Dengan memahami hakikat manusia tersebut maka setiap upaya bimbingan dan konseling diharapkan tidak menyimpang dari hakikat tentang manusia itu sendiri. Seorang konselor dalam berinteraksi dengan kliennya harus mampu melihat dan memperlakukan kliennya sebagai sosok utuh manusia dengan berbagai dimensinya.
2. Landasan Psikologis
Landasan psikologis merupakan landasan yang dapat memberikan pemahaman bagi konselor tentang perilaku individu yang menjadi sasaran layanan (klien).

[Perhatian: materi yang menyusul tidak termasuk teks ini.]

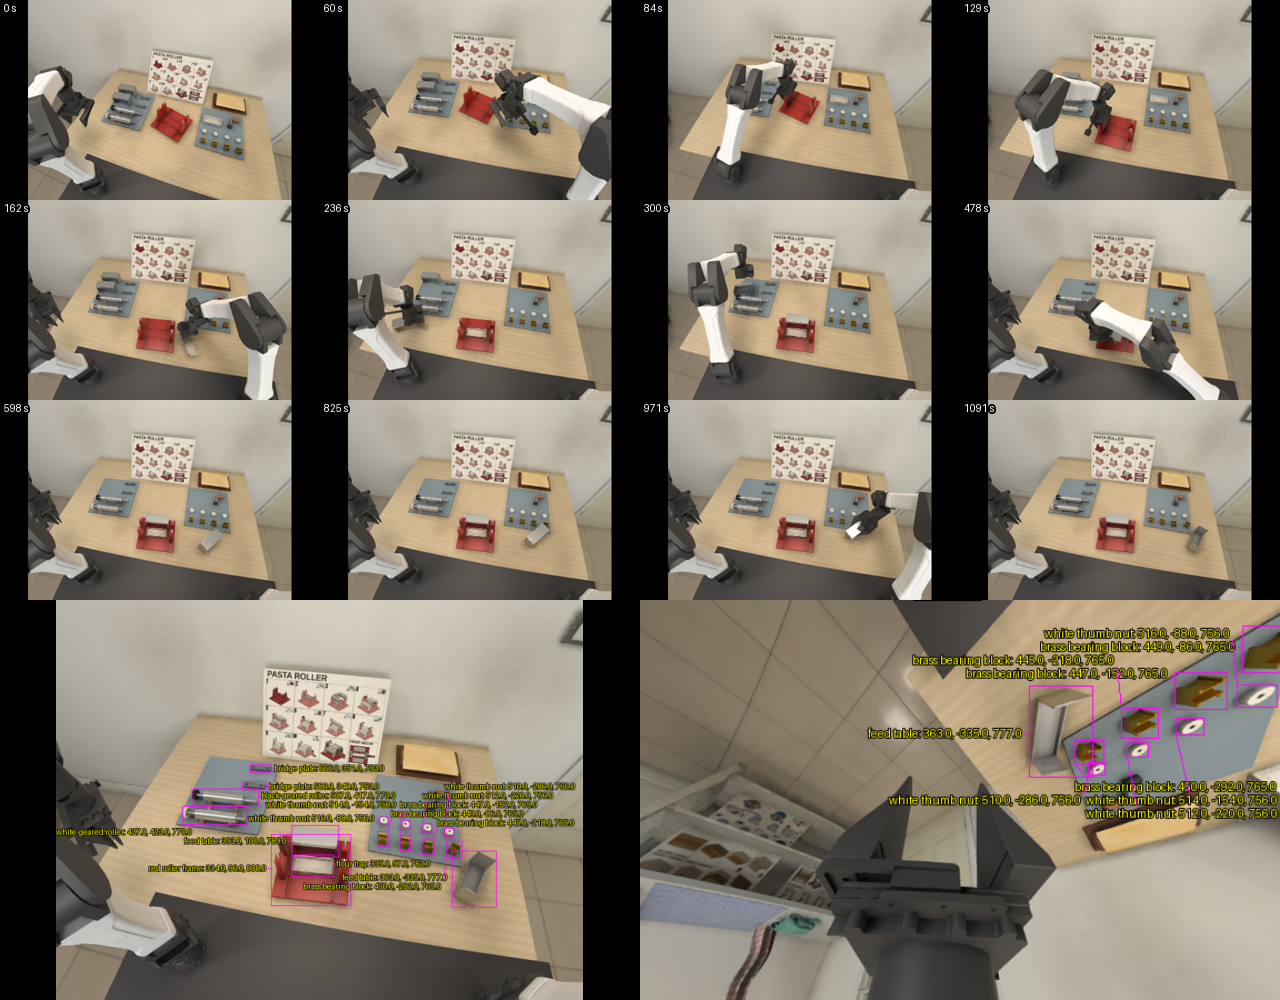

Untuk kepentingan bimbingan dan konseling, beberapa kajian psikologi yang perlu dikuasai oleh konselor adalah tentang : (a) motif dan motivasi; (b) pembawaan dan lingkungan, (c) perkembangan individu; (d) belajar; dan (e) kepribadian.
a. Motif dan Motivasi
Motif dan motivasi berkenaan dengan dorongan yang menggerakkan seseorang berperilaku baik motif primer yaitu motif yang didasari oleh kebutuhan asli yang dimiliki oleh individu semenjak dia lahir, seperti : rasa lapar, bernafas dan sejenisnya maupun motif sekunder yang terbentuk dari hasil belajar, seperti rekreasi, memperoleh pengetahuan atau keterampilan tertentu dan sejenisnya. Selanjutnya motif-motif tersebut tersebut diaktifkan dan digerakkan,– baik dari dalam diri individu (motivasi intrinsik) maupun dari luar individu (motivasi ekstrinsik)–, menjadi bentuk perilaku instrumental atau aktivitas tertentu yang mengarah pada suatu tujuan.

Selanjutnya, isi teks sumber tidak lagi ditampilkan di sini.